In other words, regarding the text of the case, there was no reason for Taney to include
the entire black race in such a specific case regarding the freeing of just one slave.
There is no doubt that this case was a major influence in the cause of the American Civil
War. The North was so outraged with this opinion that it chose to ignore the Court
altogether and regard as an almost alien institution. The South, in response to the
Northern discontent, attempted to defend the case, which ultimately only lead to further
hatred and increased partisanship that undoubtedly contributed greatly to the Southern
fuel for the war for secession. 
CONCLUSION
In conclusion, the Dred Scott case was absolutely the most controversial case prior to
the Civil War - and perhaps all of American history. After Taney's opinion was published,
many now felt that the issue of slavery would never procure a compromise. To many this
decision was the first embodiment of a pro-slavery judicial conspiracy and this no doubt
caused a violent reaction. This decision, due to the political and social ramifications
it had, could not have ever in America's history come at a worse time. In the 1850's what
the country needed was guidance and compromise, but instead they only found in the
institution of the Supreme Court an uncompromising defense of an explosive issue. In this
case, the justices should have considered more thoroughly public opinion and the possible
consequences of the Court's actions.
In hindsight, many scholars consider this decision to be perhaps the worst decision ever
rendered by the Supreme Court.

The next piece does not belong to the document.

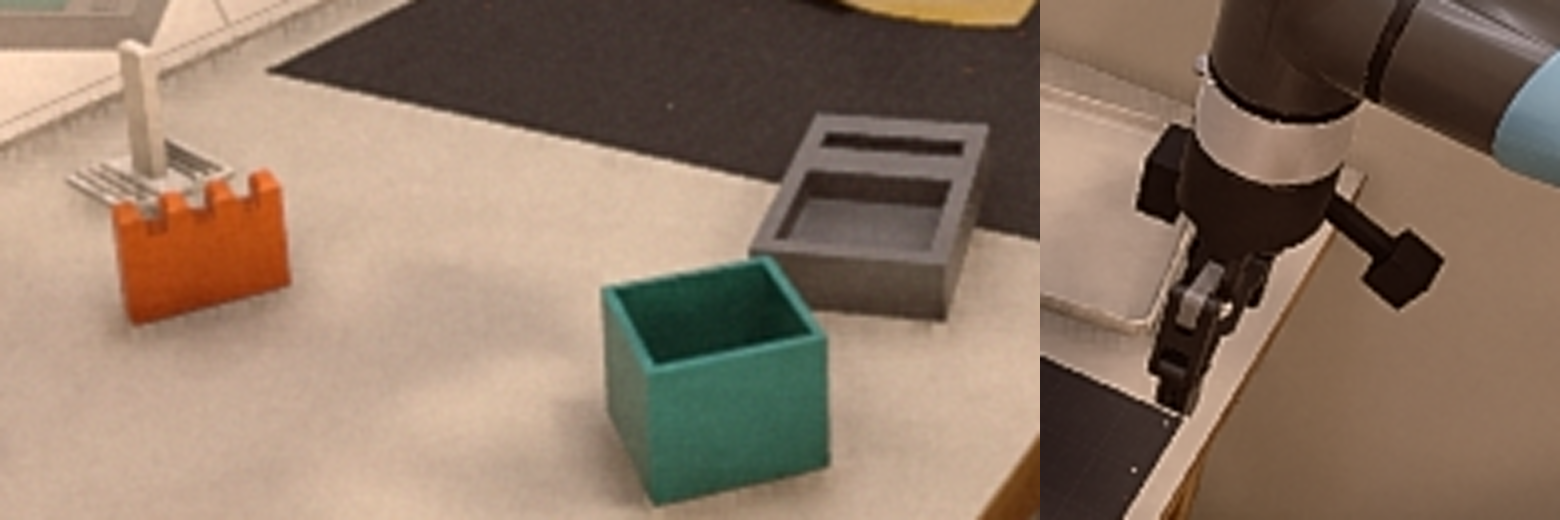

Not only was it decisively partisan, but it played an
enormous role in the provoking of the Civil War, the bloodiest war ever fought on
American soil. This case was overturned by the 13th Amendment, which abolished slavery
altogether, and the 14th Amendment, which pronounced all persons born in the United
States to be citizens of the U.S. regardless of color or previous condition of servitude.
Also, this case was the first to employ the substantive due process clause which would be
referred to again later in many other cases.
AREAS FOR FURTHER STUDY
There was one specific issue that puzzled me, and I confess I was unable to find any
adequate answer to the query. I am referring to how a slave, in this case Dred Scott, was
able to marry another slave, Harriet Robinson, in the free territory of Wisconsin, which
was well above the 36 degree 30 minute line. Why was she a slave at all? Hadn't the
Missouri Compromise, still constitutional in the 1830's, eliminated slavery there? Or
perhaps she was not technically a slave at all but a free black living in that territory,
then why would she marry a slave? And if she did, why would she then fall under the
ownership of Dr. Emerson if she had already been freed? This is an area I would suggest
further research be employed so that our understanding of the slavery situation in the
territories at this time be more fully enhanced.